Economic nationalism is more complicated. A combination of global factors have buffeted the working class in many countries for years, bleeding away job security while widening income inequality. An easy target is to blame foreigners, treaties, trade pacts, or international organizations such as the European Union, all of which are un-elected and therefore face a democracy deficit. Any capable populist demagogue can get extensive mileage from such tactics regardless of the facts.

All of this raises significant questions about future policymaking in the European Union and the United States. Perhaps trade deals will need to be abandoned, given the backlash they provoke.

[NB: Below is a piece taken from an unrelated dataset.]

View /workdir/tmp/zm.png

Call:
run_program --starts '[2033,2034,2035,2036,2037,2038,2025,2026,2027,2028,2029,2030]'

Perhaps migration will have to be forcibly halted, even for refugees, for if it isn't, right-wing parties will continue to seize power and ultimately dismantle the Union. (Le Pen and Wilders have promised Frexit and Nexit referendums for their own countries.) Perhaps this is even for the best: with the likes of Wilders and Le Pen in charge, refugees may not be safe in Europe anymore.

 

And for America?

My own country, a nation of immigrants, a nation that has from its inception been defined by those who journeyed to its shores to pursue their dreams, is now at a crossroads. Far more diverse than the typical European state, it must decide how widely to define the identity of "American." I have long hoped that America would continue to define the term outwards to encompass ever more groups, as it did in the past (including for my own ancestors). The identity politics at play in the 2016 Presidential election, however, suggest that it will not.

A lot can change in a quarter century, but let's be clear: white majority rule in America cannot be maintained by liberal means for much longer, and many of those who voted in this year's poll know it. The question is, did Trump win primarily due to ethnonationalism or economic nationalism? Or, put another way, how badly does America want to remain majority white?